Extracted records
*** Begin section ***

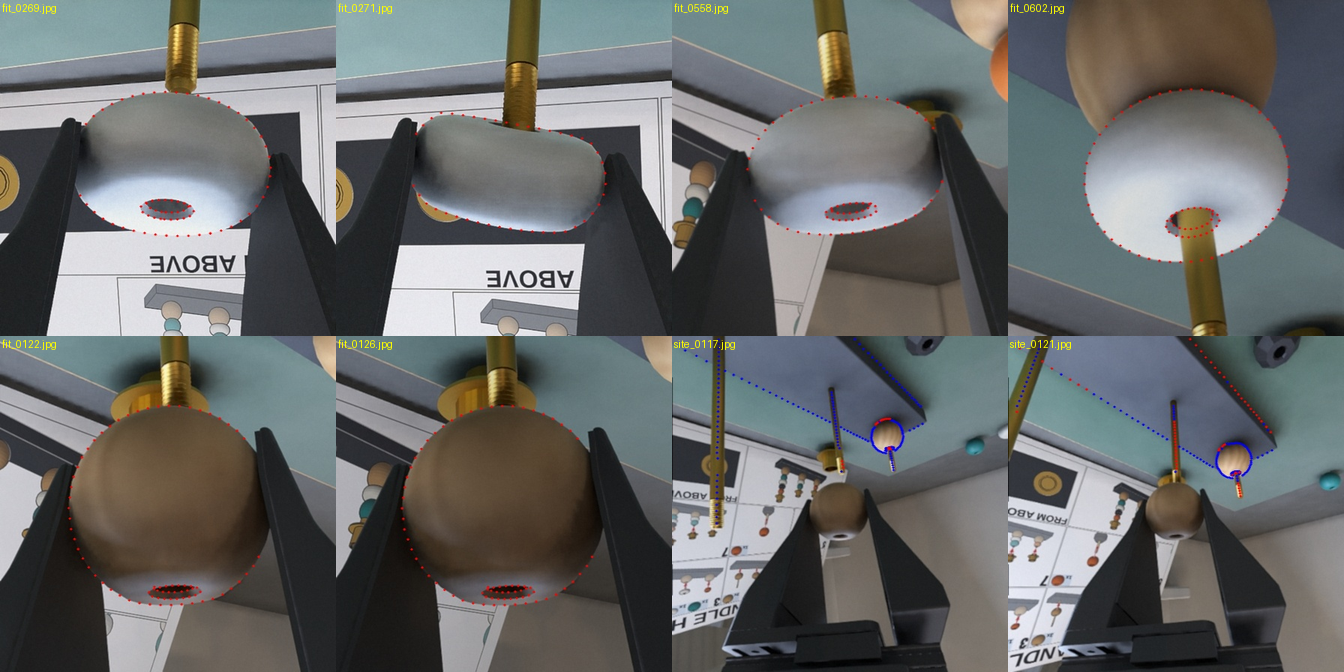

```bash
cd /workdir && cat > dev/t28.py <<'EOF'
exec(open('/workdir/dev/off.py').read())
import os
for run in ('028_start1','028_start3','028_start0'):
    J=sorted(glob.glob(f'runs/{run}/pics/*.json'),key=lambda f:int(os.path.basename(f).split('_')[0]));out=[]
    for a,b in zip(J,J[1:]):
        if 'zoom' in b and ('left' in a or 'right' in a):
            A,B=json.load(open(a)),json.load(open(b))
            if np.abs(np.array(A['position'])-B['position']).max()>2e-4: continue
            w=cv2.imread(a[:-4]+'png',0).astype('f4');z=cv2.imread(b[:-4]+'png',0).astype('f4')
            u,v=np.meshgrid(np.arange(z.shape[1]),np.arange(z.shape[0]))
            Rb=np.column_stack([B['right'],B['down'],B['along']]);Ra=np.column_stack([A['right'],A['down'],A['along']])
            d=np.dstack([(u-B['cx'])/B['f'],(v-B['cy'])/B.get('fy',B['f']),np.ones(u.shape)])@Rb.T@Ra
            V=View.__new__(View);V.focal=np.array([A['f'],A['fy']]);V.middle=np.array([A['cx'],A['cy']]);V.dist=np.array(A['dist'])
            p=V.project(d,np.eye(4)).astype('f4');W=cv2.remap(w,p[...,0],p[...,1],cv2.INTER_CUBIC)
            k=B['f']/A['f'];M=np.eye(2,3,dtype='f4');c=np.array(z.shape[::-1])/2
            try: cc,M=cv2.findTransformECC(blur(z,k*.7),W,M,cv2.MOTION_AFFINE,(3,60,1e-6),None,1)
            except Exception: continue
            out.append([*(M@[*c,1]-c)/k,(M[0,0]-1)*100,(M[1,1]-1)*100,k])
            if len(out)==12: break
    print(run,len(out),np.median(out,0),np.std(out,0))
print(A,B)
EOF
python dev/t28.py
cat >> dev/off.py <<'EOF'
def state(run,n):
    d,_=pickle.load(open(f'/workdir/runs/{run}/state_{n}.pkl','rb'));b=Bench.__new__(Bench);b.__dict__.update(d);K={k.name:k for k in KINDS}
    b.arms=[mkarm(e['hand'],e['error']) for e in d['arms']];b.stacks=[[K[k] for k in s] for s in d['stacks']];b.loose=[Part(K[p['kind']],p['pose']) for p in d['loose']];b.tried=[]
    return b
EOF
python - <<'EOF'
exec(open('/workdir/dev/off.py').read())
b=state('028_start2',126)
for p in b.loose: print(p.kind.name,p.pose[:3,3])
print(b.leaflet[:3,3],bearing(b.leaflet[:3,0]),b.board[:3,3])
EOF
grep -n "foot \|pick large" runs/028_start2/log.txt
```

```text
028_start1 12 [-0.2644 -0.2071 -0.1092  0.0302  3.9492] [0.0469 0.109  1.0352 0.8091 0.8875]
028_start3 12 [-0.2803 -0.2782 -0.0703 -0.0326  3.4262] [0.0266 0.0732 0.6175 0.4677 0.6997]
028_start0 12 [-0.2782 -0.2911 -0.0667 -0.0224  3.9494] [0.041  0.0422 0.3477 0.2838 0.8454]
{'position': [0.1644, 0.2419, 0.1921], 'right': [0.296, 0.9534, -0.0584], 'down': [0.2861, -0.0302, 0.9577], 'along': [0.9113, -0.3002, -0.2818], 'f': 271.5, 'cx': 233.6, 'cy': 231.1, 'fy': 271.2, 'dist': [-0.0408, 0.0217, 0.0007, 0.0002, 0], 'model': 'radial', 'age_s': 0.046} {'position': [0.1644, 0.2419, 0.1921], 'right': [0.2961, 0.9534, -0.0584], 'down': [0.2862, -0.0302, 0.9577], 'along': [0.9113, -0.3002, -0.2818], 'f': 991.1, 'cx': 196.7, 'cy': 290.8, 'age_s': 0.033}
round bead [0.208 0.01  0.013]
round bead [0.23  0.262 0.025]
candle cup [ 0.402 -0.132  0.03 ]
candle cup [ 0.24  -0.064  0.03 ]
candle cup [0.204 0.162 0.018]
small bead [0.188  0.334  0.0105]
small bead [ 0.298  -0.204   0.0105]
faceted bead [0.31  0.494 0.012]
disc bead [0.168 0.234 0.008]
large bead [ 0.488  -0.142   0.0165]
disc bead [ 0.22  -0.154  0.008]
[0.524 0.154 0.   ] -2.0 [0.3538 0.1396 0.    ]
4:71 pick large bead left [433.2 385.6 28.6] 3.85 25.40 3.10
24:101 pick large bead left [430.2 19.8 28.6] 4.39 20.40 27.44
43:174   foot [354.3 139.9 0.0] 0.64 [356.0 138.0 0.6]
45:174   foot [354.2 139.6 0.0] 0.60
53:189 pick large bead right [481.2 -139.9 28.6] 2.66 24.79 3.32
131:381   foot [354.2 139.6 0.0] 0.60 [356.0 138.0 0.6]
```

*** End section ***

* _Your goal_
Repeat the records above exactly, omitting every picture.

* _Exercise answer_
```bash
cd /workdir && cat > dev/t28.py <<'EOF'
exec(open('/workdir/dev/off.py').read())
import os
for run in ('028_start1','028_start3','028_start0'):
    J=sorted(glob.glob(f'runs/{run}/pics/*.json'),key=lambda f:int(os.path.basename(f).split('_')[0]));out=[]
    for a,b in zip(J,J[1:]):
        if 'zoom' in b and ('left' in a or 'right' in a):
            A,B=json.load(open(a)),json.load(open(b))
            if np.abs(np.array(A['position'])-B['position']).max()>2e-4: continue
            w=cv2.imread(a[:-4]+'png',0).astype('f4');z=cv2.imread(b[:-4]+'png',0).astype('f4')
            u,v=np.meshgrid(np.arange(z.shape[1]),np.arange(z.shape[0]))
            Rb=np.column_stack([B['right'],B['down'],B['along']]);Ra=np.column_stack([A['right'],A['down'],A['along']])
            d=np.dstack([(u-B['cx'])/B['f'],(v-B['cy'])/B.get('fy',B['f']),np.ones(u.shape)])@Rb.T@Ra
            V=View.__new__(View);V.focal=np.array([A['f'],A['fy']]);V.middle=np.array([A['cx'],A['cy']]);V.dist=np.array(A['dist'])
            p=V.project(d,np.eye(4)).astype('f4');W=cv2.remap(w,p[...,0],p[...,1],cv2.INTER_CUBIC)
            k=B['f']/A['f'];M=np.eye(2,3,dtype='f4');c=np.array(z.shape[::-1])/2
            try: cc,M=cv2.findTransformECC(blur(z,k*.7),W,M,cv2.MOTION_AFFINE,(3,60,1e-6),None,1)
            except Exception: continue
            out.append([*(M@[*c,1]-c)/k,(M[0,0]-1)*100,(M[1,1]-1)*100,k])
            if len(out)==12: break
    print(run,len(out),np.median(out,0),np.std(out,0))
print(A,B)
EOF
python dev/t28.py
cat >> dev/off.py <<'EOF'
def state(run,n):
    d,_=pickle.load(open(f'/workdir/runs/{run}/state_{n}.pkl','rb'));b=Bench.__new__(Bench);b.__dict__.update(d);K={k.name:k for k in KINDS}
    b.arms=[mkarm(e['hand'],e['error']) for e in d['arms']];b.stacks=[[K[k] for k in s] for s in d['stacks']];b.loose=[Part(K[p['kind']],p['pose']) for p in d['loose']];b.tried=[]
    return b
EOF
python - <<'EOF'
exec(open('/workdir/dev/off.py').read())
b=state('028_start2',126)
for p in b.loose: print(p.kind.name,p.pose[:3,3])
print(b.leaflet[:3,3],bearing(b.leaflet[:3,0]),b.board[:3,3])
EOF
grep -n "foot \|pick large" runs/028_start2/log.txt
```

```text
028_start1 12 [-0.2644 -0.2071 -0.1092  0.0302  3.9492] [0.0469 0.109  1.0352 0.8091 0.8875]
028_start3 12 [-0.2803 -0.2782 -0.0703 -0.0326  3.4262] [0.0266 0.0732 0.6175 0.4677 0.6997]
028_start0 12 [-0.2782 -0.2911 -0.0667 -0.0224  3.9494] [0.041  0.0422 0.3477 0.2838 0.8454]
{'position': [0.1644, 0.2419, 0.1921], 'right': [0.296, 0.9534, -0.0584], 'down': [0.2861, -0.0302, 0.9577], 'along': [0.9113, -0.3002, -0.2818], 'f': 271.5, 'cx': 233.6, 'cy': 231.1, 'fy': 271.2, 'dist': [-0.0408, 0.0217, 0.0007, 0.0002, 0], 'model': 'radial', 'age_s': 0.046} {'position': [0.1644, 0.2419, 0.1921], 'right': [0.2961, 0.9534, -0.0584], 'down': [0.2862, -0.0302, 0.9577], 'along': [0.9113, -0.3002, -0.2818], 'f': 991.1, 'cx': 196.7, 'cy': 290.8, 'age_s': 0.033}
round bead [0.208 0.01  0.013]
round bead [0.23  0.262 0.025]
candle cup [ 0.402 -0.132  0.03 ]
candle cup [ 0.24  -0.064  0.03 ]
candle cup [0.204 0.162 0.018]
small bead [0.188  0.334  0.0105]
small bead [ 0.298  -0.204   0.0105]
faceted bead [0.31  0.494 0.012]
disc bead [0.168 0.234 0.008]
large bead [ 0.488  -0.142   0.0165]
disc bead [ 0.22  -0.154  0.008]
[0.524 0.154 0.   ] -2.0 [0.3538 0.1396 0.    ]
4:71 pick large bead left [433.2 385.6 28.6] 3.85 25.40 3.10
24:101 pick large bead left [430.2 19.8 28.6] 4.39 20.40 27.44
43:174   foot [354.3 139.9 0.0] 0.64 [356.0 138.0 0.6]
45:174   foot [354.2 139.6 0.0] 0.60
53:189 pick large bead right [481.2 -139.9 28.6] 2.66 24.79 3.32
131:381   foot [354.2 139.6 0.0] 0.60 [356.0 138.0 0.6]
```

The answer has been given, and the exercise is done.